Increasingly we are working with SME clients who have heard of vulnerability scanning and are looking for a cost-effective way of reducing their cyber security risk through this mitigation. Without a doubt the most famous vulnerability scanning product is Nessus, but its close, Open Source, cousin is OpenVAS.
This quick post is to help people who want to leverage the low cost of the RaspberryPi 3B+ and combine it with Kali, which has a pre-compiled OpenVAS package that can be installed and configured using the Kali guide, https://tools.kali.org/vulnerability-analysis/openvas. Where things can get tricky is configuring the setup for headless operation using the web interface, because the Kali configuration assumes the user will be accessing the interface via the localhost, and thus is not listening on the IP address the Pi is using.
I am going to assume the reader has installed OpenVas on Kali on their Pi following the Kali guide, has set the IP address of the Pi to 192.168.1.2 and is using SSH to access the terminal.

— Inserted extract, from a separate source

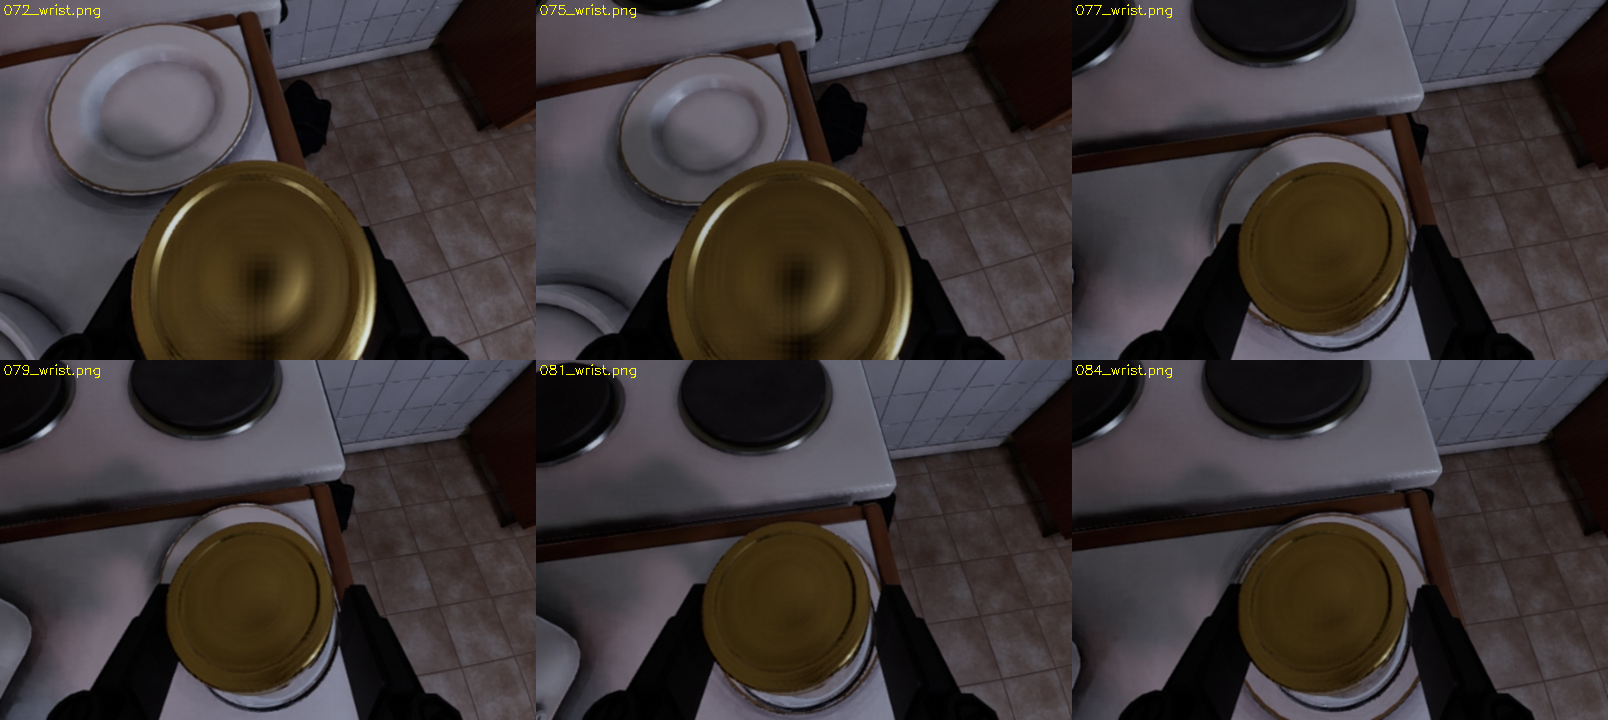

When searching for how to change the address the Greenbone Security Assistant and OpenVAS Manager will listen on, most posts seem to point to editing /etc/default/greenbone-security-manager and /etc/default/openvas-manager however when opening these files in an editor such as nano we are presented with the following opening comments:
# NOTE: This file is not used if you are using systemd. The options are
# hardcoded in the openvas-manager.service file. If you want to change
# them you should override the service file by creating a file
# /etc/systemd/system/openvas-manager.service.d/local.conf like this:
# [Service]
# ExecStart=
# ExecStart=/usr/sbin/openvasmd <your desired options>
For the record Kali now uses systemd and note that the comment says you must create a file, so we are not going to be able to just edit an IP address in an existing file. After a bit of searching I have a config for those two files that works – there are bound to be OpenVAS ninjas out there who know some extra parameters etc. that could be set to make things more awesome, but this works:
/etc/systemd/system /greenbone-security-assistant.service
[Service]
ExecStart=/usr/sbin/gsad –foreground –listen=192.168.1.2 –port=9392 –allow-header-host=192.168.1.2 –mlisten=192.168.1.2
Restart=on-failure
RestartSec=10
KillMode=process
/etc/systemd/system /openvas-manager.service
[Service]
ExecStart=/usr/sbin/openvasmd –listen=192.168.1.2 –port=9390
Restart=on-failure
RestartSec=10
KillMode=process
The next trick is to setup a cron job to update the Network Vulnerability Tests (NVT’s), Security Content Automation Protocol (SCAP), and Computer Emergency Readiness Team (CERT) vulnerability data every day. This is done manually through the openvas-feed-update command and to automate the running of this every night at 0100 edit the crontab file and add the following:
0 1 * * * /usr/bin/openvas-feed-update
@reboot /usr/bin/openvas-start
The second line auto starts OpenVAS every time the Pi starts, we must do it this way as by default Kali does not allow network services to persist across reboots
I recommend rebooting now to check the services start properly and to check they are listening on the correct interfaces and port, using:
ss -lnt4
Now you can access the web interface from another computer on your network and all that remains is to configure your scans, but there are many guides and posts on that, so lets not re-invent the wheel. Happy hunting.